Dating/Courtship ideas


#1

Oh, here’s a good idea. Just throwing it out there, but maybe someone should make a thread for good dating suggestions? That is, places to go, things to do, etc that are “safe” and conducive to leading a chaste relationship.

I know where I live, unless you like going to bars and drinking or something, there’s not a whole lot to do on a Friday/Saturday night with your significant other.

My GF, for one, isn’t quite old enough to drink legally, doesn’t like alcohol in general and can’t stand cigarette smoke so bars/clubs aren’t a good idea. Not to mention that alcohol can be chastity’s enemy :rolleyes:. I’m not much of a big drinker either.

Besides perhaps going to the movies, which gets old very fast, especially when there isn’t anything you want to see, wht else is there to do for a young couple dating who are trying to practice a chaste relationship?


#2

Physical activities: hiking, walking, biking, working out together, kayaking, rock-wall climbing, roller or ice skating. Some of these are indoors and other outdoors.

Volunteer: read to shut-ins, deliver meals-on-wheels, go to a place where disabled children go to get therapy and play with them. Rock crack babies to sleep. Then, go have an ice cream,

Start a garden and work in it together. Grow some herbs and make fancy dinners with your harvests.

Take time to visit each others grandparents. Learn funny and embarassing stories about the other. Do things with the extended families of each others too.

Find a hobby to do together and get in a group. Maybe anamie, gaming, guns, chess, reading, etc. Meet new friends along the way.


#3

Spending time with family, as mentioned above - playing games, board games.

How about learning something like bridge?

Dancing? There is more than just club dancing, you can learn ballroom dance, swing dancing, square dancing… turning on the stereo and light some tiki torches and dance on the back deck!

Classes, museums, volunteering, book clubs.


#4

Walks are strong foundations during courtship.


#5

Quoted for total and wonderful truth. Just walking with a friend is awesome, imagine walking with the one you’re courting!!:slight_smile:


#6

I don’t know why, but it is very true. There’s just something about walking with the one you like that makes it so wonderful. :slight_smile: Of course that wonderful feeling is nowhere to be found if she has another girl with her. Then they start to chat which makes you turn into a 3rd wheel and that is no fun. Am I right?


#7

Yes…you are totally right.
Not that I don’t enjoy the company of my soon-to-be-girl’s sisters…but its not the same to talk to all of them instead of just talking to her


#8

Ughhh same here. I don’t mind her talkative friend, it’s just not the same as being with her.

I don’t really want to start a whole other thread on this, but what do you do if the girl you like doesn’t like people spending $ on her? She said that was she was still a little upset that I paid for dinner a couple weeks ago. And it does not help that I say I’ve been saving money all my life for just such occasions. All I want to do is just make her happy, but she isn’t making it all that easy for me. :banghead: :frowning: * sigh* At least she’s not like most other girls who want to just use me.


#9

At your age I would’ve been soo happy to be used by girls!..which isn’t a good thing but I digress…

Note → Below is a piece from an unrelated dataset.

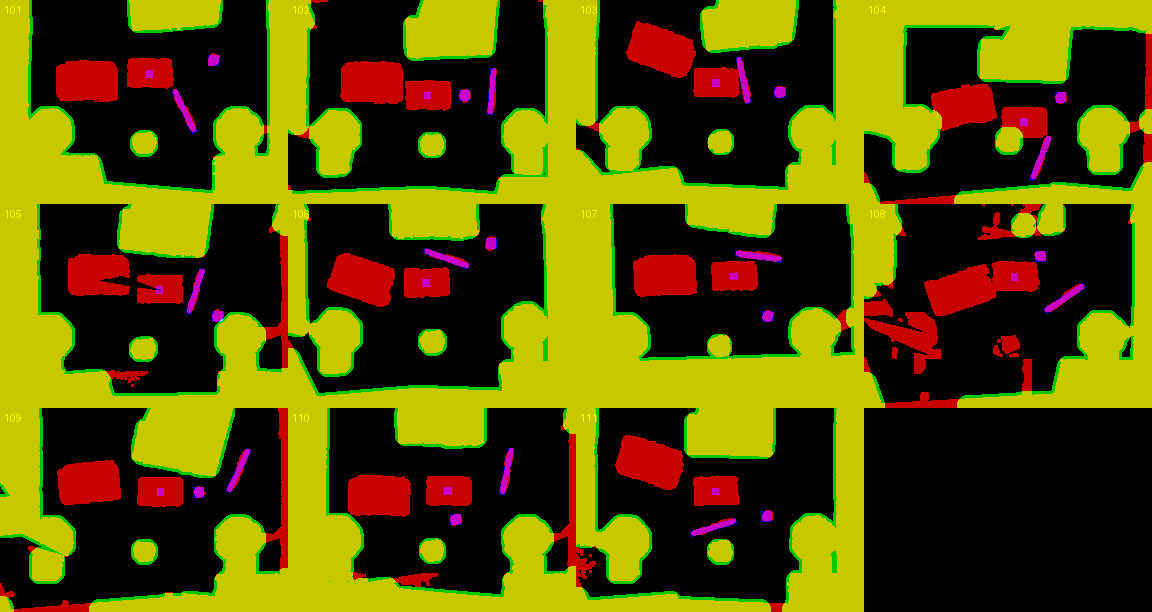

Most girls don’t like the idea of guys always paying for dates and stuff, it’s just one of those things that irks them. H(eck), some girls will giv eyou weird looks if you hold/opn doors for them! Here’s a lil tip, let your GF pay for the small things every once in a while. Like, umm, if you goto the movies buy the tickets in advance but let her pay for a popcorn if she wants.

Remember, God designed us to want to provide for girls/women (oh, that’s another thing to watch out for, some “girls” HATE to be called “girls” even though you mean it affectionately) and He designed girls to confuse the h(eck) out of us.

Oh, my turn for ideas, no sense not contributing to a thread I started:

  • Video games. Guitar Hero, anyone?
  • Walking was alreayd mentioned, but walking to interesting places like beaches/shores/lakes/parks or touristy areas or places of historical interest are always fun. Unless, of course, it rains.
    -Bowling. I don’t know why throwing round objects amuses me and everyone else in the world, but it does, and it’s one of those things where even if you’re terrible at it, it can still be fun!
    -Renting movies can be just a fun thing to do on a rainy day. Find some pilows, a blanket, and enjoy. Remember to keep the door open if applicable!:wink:
    -Shopping.

#10

If she doesn’t like you spending money on her, then respect her feelings and try to comply. You’ll have to be even more creative to come up with free or low-cost date ideas. Do you want to spend time with her or not? Do you want her to feel comfortable in your presence or not? Maybe inquire about where exactly her line of comfort is so that you can better honor her wishes. What you DON’T want to do is belittle her feelings or opinions, “Oh, that’s so silly, you shouldn’t feel that way” (very patronizing, albeit unintentional) and spend money as YOU would prefer it, which would NOT make HER happy.

I cannot speak for why SHE feels that way; you’ll have to ask her, and even then, she may not be able to put it into words. But I can give you some insight into the feminine psyche by explaining why I felt that way back during my dating years. I did not want a man paying for dates or presents (at some point, cute little stuffed animals and chocolates were OK) because I did not want to feel OBLIGATED to him. This was especially true at the beginning of the relationship, when we don’t know each other well. It just made me really uncomfortable; I felt at a disadvantage in the relationship, like I OWED him something in return, yuk, squirm. This is NOT how you want her feeling after a date with you, yes?

I preferred to either split the bill or take turns paying the bill. If she earns significantly less money than you, then you may have to make a small sacrifice for the sake of her comfort by simplifying your usual (perhaps expensive nice restaurant?) dating plans, so that she can afford her “equal share.” It is a kindness you can do for her, even if you don’t understand WHY she needs you to do that for her. And if your relationship proceeds to deepening familiarity and trust, she may eventually feel comfortable enough for you to “treat” her every now and then. You can spoil her all you want after you’re married. :smiley:

Best wishes,
Christine


#11

Boy things have changed. I know I’m old:doh2: but I didn’t think I was that old. Back in the stone age when I dated, I expected a boy to pay for the evening. He was the one asking me out so he was the responsible party. I went against custom and asked my husband out on our first date and I still expected him to pay for it.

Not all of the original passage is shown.